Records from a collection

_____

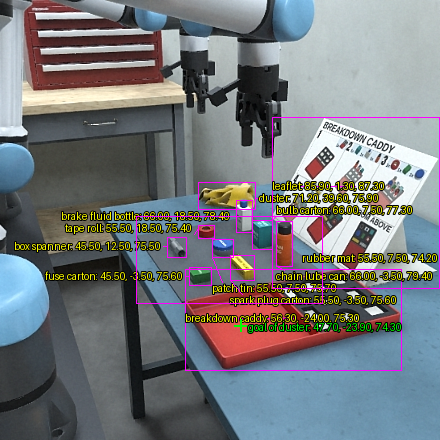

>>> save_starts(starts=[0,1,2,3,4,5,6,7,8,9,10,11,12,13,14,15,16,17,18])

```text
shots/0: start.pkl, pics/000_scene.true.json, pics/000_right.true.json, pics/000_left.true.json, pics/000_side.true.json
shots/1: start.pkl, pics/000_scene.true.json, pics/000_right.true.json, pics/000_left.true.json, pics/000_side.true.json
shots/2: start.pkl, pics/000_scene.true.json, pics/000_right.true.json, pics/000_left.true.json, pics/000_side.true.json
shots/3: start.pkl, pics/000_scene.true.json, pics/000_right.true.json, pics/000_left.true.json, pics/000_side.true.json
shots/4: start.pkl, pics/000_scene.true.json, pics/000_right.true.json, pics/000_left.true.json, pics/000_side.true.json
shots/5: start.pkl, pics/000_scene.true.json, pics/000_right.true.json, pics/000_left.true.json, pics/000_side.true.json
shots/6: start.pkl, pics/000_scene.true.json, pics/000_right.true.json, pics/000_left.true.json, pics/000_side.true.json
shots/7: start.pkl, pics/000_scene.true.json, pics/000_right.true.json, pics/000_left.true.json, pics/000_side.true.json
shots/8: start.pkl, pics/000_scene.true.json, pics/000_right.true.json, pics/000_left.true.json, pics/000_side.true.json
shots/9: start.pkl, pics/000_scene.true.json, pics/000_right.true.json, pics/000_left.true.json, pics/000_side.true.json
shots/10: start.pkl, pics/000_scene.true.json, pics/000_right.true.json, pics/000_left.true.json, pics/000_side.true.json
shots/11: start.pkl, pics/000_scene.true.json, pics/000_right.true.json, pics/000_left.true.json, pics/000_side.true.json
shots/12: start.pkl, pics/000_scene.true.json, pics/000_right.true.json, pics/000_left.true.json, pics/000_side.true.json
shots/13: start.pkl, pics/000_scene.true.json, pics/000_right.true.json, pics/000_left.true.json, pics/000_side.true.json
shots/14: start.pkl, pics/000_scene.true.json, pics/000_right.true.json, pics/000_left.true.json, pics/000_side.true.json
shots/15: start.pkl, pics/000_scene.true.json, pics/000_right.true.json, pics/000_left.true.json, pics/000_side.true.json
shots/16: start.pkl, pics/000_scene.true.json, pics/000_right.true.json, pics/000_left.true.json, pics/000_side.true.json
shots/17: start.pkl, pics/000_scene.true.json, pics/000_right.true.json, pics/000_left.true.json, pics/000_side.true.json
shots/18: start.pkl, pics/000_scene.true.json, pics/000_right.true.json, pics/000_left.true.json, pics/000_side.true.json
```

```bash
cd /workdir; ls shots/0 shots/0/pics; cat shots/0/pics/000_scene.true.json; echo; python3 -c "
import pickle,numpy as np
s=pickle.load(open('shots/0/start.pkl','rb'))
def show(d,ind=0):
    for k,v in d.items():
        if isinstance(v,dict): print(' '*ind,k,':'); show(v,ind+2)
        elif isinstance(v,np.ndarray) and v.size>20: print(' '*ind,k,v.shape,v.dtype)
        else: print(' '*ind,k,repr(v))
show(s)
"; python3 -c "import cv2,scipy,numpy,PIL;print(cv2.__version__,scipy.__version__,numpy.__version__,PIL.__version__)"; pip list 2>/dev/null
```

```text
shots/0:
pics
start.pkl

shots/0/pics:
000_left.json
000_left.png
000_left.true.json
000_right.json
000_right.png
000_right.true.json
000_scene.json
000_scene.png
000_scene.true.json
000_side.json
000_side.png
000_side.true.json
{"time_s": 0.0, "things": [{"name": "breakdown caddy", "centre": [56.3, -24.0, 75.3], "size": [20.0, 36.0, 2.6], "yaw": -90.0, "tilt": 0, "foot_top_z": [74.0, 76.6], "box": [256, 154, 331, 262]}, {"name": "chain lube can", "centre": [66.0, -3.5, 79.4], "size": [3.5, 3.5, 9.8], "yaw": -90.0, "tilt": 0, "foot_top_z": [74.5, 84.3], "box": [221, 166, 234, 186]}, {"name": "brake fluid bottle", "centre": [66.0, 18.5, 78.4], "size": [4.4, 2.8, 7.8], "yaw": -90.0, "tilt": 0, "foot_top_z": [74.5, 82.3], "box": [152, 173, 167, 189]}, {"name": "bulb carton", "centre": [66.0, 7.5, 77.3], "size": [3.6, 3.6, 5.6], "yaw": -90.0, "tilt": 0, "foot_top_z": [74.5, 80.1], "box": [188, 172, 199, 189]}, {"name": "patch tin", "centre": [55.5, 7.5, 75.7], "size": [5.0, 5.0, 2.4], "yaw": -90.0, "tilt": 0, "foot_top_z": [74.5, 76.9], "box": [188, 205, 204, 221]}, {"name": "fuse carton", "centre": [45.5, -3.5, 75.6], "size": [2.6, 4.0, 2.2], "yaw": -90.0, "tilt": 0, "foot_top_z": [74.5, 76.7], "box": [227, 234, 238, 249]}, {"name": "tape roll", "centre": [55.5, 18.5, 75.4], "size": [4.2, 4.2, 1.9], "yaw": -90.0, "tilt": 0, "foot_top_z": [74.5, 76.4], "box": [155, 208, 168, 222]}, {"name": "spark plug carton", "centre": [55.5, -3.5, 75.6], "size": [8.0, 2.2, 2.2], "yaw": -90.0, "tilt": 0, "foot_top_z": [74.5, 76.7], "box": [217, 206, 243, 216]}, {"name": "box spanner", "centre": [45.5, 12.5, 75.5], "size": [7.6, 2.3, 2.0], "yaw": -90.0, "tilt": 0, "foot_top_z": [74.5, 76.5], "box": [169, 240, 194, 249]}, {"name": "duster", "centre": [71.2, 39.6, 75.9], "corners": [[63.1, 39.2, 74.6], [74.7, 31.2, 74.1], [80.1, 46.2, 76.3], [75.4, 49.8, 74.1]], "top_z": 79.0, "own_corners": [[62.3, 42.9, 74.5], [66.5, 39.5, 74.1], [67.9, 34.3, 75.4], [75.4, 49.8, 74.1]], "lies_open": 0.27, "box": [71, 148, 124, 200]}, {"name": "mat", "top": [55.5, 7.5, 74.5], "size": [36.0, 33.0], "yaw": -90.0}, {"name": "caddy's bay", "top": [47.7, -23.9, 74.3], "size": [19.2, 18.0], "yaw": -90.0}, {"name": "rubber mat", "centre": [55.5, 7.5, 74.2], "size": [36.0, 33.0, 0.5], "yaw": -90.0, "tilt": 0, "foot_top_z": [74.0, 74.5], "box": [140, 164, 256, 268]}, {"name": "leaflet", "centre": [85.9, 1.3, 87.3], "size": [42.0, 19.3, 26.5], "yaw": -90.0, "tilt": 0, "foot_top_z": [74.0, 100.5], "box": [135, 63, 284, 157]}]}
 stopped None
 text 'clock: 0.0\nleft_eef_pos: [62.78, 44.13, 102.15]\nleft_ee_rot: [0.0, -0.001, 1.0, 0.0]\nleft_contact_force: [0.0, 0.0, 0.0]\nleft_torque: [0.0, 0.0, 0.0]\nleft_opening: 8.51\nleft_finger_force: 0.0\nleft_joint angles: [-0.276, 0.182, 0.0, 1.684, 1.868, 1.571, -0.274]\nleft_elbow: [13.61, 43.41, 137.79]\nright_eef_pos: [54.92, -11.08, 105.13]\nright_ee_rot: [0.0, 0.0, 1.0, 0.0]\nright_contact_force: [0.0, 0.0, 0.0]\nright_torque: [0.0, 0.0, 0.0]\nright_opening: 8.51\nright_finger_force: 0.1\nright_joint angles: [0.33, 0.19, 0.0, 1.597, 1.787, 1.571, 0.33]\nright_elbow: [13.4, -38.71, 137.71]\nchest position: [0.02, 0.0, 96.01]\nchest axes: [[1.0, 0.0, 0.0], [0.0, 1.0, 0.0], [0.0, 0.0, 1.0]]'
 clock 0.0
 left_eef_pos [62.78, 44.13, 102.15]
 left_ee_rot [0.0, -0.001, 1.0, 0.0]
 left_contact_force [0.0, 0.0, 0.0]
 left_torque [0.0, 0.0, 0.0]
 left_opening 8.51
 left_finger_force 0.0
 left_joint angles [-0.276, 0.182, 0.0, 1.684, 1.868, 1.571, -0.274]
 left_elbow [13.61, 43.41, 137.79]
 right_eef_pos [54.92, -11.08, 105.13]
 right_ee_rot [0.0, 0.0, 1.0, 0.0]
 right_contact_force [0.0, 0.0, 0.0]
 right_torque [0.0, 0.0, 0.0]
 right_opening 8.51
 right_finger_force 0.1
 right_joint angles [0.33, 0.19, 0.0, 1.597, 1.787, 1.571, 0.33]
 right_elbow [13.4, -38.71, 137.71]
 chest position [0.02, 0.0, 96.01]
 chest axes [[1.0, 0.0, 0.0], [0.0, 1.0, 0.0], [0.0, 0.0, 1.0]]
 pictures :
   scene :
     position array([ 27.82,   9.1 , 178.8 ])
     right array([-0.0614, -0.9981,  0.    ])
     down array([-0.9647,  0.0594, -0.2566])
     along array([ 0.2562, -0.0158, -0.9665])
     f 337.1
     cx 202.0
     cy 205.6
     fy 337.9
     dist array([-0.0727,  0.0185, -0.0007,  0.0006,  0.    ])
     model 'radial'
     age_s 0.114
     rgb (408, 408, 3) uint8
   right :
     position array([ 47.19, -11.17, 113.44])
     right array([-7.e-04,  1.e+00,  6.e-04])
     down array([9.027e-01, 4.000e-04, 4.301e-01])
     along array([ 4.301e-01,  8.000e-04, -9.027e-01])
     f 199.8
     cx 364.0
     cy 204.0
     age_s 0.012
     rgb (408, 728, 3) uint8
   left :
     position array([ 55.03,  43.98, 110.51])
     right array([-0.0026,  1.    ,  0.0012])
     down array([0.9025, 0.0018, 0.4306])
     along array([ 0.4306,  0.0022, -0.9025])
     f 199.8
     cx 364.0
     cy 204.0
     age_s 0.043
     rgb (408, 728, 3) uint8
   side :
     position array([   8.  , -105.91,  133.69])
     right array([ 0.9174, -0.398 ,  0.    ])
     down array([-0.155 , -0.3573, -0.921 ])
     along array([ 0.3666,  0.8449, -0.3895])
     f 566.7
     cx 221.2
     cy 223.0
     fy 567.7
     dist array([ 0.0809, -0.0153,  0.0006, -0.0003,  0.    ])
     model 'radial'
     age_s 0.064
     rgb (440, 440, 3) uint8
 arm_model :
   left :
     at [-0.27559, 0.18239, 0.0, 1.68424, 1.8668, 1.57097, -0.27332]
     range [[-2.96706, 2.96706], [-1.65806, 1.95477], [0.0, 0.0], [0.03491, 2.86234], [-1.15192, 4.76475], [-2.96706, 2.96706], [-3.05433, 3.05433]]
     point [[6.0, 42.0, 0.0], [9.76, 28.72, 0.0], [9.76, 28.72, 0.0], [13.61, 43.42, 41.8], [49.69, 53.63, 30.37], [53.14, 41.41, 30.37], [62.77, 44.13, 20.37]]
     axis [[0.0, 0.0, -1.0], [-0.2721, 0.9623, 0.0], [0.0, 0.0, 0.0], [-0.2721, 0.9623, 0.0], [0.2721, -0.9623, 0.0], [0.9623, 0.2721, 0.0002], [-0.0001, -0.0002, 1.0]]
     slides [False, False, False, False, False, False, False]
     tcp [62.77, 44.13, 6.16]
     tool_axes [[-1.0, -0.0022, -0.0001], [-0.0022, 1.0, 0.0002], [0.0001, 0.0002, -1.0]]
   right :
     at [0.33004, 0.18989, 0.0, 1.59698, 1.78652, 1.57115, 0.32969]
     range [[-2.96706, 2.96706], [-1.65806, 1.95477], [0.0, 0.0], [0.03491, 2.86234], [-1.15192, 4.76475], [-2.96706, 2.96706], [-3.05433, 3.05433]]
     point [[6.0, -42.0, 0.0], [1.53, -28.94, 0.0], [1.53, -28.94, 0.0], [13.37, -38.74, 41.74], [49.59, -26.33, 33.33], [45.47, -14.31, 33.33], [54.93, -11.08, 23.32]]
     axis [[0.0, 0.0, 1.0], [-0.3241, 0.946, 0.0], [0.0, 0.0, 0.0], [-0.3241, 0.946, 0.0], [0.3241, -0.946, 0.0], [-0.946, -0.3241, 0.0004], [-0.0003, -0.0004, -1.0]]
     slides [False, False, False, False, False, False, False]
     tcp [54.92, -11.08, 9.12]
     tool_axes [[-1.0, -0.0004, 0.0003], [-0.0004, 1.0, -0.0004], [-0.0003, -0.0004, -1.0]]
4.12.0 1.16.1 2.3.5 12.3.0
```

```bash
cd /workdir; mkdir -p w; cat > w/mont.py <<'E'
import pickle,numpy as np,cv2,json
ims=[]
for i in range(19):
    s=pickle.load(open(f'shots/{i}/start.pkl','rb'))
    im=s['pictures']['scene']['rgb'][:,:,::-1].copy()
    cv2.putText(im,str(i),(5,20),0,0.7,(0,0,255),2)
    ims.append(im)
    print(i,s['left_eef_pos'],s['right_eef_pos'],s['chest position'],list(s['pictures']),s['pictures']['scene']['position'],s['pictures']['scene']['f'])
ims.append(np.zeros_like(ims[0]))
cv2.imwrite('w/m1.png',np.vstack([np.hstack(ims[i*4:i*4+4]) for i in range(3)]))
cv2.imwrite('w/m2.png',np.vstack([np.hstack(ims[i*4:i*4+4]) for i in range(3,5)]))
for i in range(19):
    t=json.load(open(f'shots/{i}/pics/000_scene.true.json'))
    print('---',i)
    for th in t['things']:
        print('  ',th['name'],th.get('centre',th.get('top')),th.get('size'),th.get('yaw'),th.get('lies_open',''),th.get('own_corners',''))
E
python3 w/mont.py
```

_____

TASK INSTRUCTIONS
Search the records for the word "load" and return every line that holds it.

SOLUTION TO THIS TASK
s=pickle.load(open('shots/0/start.pkl','rb'))
    s=pickle.load(open(f'shots/{i}/start.pkl','rb'))
    t=json.load(open(f'shots/{i}/pics/000_scene.true.json'))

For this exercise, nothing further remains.